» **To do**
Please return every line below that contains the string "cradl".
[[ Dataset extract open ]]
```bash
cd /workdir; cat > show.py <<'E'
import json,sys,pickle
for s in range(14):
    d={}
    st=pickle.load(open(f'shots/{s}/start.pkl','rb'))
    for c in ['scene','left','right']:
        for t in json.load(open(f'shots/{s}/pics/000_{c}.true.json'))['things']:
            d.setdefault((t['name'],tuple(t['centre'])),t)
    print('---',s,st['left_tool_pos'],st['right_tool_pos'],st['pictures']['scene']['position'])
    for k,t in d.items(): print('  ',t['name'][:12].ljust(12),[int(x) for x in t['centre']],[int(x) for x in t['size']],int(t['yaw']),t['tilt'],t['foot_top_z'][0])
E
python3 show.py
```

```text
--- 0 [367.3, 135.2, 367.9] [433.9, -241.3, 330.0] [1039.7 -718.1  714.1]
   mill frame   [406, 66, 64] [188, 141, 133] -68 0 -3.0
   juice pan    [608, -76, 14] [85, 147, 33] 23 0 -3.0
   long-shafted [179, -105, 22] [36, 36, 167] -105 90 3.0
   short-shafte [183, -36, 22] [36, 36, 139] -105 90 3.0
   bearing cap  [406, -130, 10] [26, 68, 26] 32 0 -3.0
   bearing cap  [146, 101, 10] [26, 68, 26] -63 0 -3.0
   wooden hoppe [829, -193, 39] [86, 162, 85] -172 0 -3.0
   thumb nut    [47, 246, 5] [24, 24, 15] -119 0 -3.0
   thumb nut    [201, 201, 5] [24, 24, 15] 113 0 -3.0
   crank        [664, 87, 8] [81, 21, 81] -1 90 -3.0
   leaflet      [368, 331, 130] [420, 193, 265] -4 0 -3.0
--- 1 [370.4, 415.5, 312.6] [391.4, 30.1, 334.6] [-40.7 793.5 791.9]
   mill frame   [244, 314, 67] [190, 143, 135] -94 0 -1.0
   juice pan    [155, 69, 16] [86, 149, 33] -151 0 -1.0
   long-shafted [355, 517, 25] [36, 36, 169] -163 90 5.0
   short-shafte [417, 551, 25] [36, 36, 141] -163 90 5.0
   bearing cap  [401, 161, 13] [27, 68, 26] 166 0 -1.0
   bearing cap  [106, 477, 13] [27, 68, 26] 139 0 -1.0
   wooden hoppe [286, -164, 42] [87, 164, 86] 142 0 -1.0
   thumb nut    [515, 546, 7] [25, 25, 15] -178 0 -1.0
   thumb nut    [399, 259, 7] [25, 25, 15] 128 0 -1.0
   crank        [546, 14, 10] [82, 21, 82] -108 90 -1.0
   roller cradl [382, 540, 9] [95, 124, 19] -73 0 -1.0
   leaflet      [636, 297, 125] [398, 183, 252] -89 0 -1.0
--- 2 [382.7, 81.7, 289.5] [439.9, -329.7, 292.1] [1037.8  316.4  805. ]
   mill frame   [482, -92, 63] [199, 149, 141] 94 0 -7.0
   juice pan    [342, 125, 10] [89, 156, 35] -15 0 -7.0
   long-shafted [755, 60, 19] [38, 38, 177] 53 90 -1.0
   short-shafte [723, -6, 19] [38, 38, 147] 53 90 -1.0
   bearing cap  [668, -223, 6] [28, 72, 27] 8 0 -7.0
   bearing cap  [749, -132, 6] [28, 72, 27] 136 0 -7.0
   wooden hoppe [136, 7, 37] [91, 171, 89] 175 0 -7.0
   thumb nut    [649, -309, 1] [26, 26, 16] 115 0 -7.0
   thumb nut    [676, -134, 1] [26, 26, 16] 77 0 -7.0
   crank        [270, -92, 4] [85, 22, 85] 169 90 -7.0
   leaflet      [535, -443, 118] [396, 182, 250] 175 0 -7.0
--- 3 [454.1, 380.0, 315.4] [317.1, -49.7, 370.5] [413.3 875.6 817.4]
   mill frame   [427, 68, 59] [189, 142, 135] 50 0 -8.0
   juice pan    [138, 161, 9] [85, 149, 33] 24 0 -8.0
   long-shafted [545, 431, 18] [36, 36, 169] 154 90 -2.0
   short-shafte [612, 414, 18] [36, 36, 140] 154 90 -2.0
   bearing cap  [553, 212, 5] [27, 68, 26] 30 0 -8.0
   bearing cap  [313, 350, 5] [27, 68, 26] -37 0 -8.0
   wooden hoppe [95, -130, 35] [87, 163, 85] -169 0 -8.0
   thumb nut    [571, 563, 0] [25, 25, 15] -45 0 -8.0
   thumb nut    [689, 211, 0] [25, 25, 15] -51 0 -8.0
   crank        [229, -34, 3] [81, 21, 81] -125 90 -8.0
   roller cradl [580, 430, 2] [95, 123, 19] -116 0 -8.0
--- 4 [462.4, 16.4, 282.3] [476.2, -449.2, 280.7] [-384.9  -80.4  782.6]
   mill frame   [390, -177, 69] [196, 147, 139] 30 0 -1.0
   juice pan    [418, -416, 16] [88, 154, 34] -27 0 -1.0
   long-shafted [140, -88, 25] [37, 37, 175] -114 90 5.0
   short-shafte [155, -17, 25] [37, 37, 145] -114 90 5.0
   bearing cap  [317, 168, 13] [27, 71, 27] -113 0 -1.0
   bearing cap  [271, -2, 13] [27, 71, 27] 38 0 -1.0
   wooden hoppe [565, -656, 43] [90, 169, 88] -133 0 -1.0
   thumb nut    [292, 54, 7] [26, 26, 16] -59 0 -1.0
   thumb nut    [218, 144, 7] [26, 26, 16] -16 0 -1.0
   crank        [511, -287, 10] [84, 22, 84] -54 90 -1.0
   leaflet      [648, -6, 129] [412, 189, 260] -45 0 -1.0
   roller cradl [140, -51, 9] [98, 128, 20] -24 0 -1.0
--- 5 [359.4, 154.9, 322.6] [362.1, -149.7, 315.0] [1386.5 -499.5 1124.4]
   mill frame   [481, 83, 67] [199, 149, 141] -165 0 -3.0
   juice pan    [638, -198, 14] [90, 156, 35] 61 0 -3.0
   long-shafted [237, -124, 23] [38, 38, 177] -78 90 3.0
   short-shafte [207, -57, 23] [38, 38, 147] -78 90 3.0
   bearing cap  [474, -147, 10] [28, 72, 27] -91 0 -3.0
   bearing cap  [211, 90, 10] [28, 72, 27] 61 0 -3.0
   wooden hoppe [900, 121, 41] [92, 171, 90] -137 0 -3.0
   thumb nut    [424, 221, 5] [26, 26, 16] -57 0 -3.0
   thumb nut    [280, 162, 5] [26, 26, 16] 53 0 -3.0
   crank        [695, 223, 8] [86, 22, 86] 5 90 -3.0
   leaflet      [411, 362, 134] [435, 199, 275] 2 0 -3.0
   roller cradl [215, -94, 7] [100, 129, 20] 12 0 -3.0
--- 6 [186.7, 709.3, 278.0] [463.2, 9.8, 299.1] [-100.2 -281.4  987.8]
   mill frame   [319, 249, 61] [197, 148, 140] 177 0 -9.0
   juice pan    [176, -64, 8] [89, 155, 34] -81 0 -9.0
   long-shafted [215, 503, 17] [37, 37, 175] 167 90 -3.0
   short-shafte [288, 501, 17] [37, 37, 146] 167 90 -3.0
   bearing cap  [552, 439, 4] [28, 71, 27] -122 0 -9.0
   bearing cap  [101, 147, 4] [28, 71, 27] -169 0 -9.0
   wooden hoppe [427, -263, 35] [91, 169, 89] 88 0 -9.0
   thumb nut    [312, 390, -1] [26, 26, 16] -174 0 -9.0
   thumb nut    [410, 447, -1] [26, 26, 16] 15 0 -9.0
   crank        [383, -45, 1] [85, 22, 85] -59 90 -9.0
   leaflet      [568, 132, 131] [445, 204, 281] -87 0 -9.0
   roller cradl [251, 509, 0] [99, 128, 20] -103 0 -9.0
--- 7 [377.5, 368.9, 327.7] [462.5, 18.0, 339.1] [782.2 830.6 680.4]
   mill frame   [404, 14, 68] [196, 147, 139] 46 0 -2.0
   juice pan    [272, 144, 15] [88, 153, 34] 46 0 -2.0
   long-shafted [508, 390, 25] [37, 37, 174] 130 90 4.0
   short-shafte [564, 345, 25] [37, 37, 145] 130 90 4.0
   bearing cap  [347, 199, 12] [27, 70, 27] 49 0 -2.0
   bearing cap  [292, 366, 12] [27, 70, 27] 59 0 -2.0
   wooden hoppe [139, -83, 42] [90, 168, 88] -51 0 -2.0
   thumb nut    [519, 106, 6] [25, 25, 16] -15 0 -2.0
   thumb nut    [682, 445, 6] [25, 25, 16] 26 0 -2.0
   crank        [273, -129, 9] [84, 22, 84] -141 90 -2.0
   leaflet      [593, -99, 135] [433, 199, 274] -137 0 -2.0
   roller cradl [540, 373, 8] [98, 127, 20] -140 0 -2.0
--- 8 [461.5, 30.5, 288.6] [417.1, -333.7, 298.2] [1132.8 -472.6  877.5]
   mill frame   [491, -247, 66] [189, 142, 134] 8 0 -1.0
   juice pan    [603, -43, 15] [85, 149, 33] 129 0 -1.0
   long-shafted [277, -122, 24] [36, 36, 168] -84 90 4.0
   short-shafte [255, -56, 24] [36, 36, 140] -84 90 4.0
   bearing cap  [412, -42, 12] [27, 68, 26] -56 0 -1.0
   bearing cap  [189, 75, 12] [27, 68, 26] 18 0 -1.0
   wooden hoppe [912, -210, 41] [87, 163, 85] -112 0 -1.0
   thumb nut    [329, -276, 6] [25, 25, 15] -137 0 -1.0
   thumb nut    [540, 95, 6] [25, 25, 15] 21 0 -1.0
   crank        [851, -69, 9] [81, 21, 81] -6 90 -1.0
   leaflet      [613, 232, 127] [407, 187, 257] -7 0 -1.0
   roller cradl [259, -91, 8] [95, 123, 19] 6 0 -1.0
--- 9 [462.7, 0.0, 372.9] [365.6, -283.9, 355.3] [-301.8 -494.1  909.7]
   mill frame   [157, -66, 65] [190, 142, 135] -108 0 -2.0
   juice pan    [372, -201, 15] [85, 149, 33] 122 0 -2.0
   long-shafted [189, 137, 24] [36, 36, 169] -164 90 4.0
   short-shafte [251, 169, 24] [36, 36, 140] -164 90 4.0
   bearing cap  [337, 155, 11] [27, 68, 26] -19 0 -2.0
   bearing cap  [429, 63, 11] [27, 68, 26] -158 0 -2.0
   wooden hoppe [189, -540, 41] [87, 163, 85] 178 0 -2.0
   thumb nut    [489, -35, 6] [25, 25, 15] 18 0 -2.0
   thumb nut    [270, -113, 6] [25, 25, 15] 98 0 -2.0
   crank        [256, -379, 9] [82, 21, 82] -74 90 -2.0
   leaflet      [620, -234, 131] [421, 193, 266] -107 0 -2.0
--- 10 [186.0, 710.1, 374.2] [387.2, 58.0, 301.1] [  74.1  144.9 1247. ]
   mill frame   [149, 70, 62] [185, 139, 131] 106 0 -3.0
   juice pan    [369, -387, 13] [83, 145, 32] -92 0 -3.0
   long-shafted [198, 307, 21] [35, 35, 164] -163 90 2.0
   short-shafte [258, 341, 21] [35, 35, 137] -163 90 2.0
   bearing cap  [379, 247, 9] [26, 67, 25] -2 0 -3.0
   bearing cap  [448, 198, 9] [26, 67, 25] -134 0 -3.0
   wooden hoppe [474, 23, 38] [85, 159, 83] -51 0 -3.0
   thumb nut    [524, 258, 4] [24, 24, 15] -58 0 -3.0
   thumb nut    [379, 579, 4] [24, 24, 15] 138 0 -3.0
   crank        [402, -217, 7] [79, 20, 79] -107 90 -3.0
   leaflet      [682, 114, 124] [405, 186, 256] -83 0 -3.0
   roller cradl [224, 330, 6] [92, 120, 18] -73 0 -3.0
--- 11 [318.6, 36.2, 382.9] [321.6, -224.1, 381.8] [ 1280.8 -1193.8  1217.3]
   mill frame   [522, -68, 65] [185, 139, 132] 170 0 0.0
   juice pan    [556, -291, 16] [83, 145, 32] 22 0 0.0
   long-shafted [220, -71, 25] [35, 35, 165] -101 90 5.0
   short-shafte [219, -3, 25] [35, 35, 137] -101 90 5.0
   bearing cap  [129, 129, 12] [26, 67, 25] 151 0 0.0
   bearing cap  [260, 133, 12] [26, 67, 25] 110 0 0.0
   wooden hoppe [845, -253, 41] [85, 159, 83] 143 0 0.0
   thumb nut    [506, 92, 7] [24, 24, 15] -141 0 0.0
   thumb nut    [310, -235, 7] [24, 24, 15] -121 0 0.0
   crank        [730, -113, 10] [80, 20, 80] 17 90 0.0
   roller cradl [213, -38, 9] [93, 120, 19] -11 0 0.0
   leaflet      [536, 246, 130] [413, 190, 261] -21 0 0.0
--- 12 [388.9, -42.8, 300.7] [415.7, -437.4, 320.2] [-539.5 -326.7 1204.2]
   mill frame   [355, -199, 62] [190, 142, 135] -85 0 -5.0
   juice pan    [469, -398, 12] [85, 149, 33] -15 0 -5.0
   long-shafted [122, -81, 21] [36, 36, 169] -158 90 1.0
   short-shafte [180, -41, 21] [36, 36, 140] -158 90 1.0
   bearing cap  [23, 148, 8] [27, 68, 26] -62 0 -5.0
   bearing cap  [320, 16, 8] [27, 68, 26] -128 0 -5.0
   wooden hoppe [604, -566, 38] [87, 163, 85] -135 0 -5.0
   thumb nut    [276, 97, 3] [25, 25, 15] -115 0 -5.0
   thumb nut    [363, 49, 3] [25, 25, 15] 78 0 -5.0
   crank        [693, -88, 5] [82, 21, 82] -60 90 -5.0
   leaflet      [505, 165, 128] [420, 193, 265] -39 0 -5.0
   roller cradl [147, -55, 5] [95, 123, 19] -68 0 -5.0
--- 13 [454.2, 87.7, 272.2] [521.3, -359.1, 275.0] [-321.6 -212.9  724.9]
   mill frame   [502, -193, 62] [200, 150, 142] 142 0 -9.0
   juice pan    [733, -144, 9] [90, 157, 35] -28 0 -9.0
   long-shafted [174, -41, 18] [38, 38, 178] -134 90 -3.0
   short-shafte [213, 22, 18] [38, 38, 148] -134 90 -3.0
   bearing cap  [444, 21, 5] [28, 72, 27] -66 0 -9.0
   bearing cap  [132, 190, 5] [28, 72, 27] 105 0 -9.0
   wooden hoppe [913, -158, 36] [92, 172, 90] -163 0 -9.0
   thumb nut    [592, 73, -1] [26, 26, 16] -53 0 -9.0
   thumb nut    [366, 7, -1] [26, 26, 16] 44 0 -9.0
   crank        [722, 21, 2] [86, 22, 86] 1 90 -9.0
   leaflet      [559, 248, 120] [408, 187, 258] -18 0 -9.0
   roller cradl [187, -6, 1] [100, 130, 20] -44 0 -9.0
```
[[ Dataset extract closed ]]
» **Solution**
   roller cradl [382, 540, 9] [95, 124, 19] -73 0 -1.0
   roller cradl [580, 430, 2] [95, 123, 19] -116 0 -8.0
   roller cradl [140, -51, 9] [98, 128, 20] -24 0 -1.0
   roller cradl [215, -94, 7] [100, 129, 20] 12 0 -3.0
   roller cradl [251, 509, 0] [99, 128, 20] -103 0 -9.0
   roller cradl [540, 373, 8] [98, 127, 20] -140 0 -2.0
   roller cradl [259, -91, 8] [95, 123, 19] 6 0 -1.0
   roller cradl [224, 330, 6] [92, 120, 18] -73 0 -3.0
   roller cradl [213, -38, 9] [93, 120, 19] -11 0 0.0
   roller cradl [147, -55, 5] [95, 123, 19] -68 0 -5.0
   roller cradl [187, -6, 1] [100, 130, 20] -44 0 -9.0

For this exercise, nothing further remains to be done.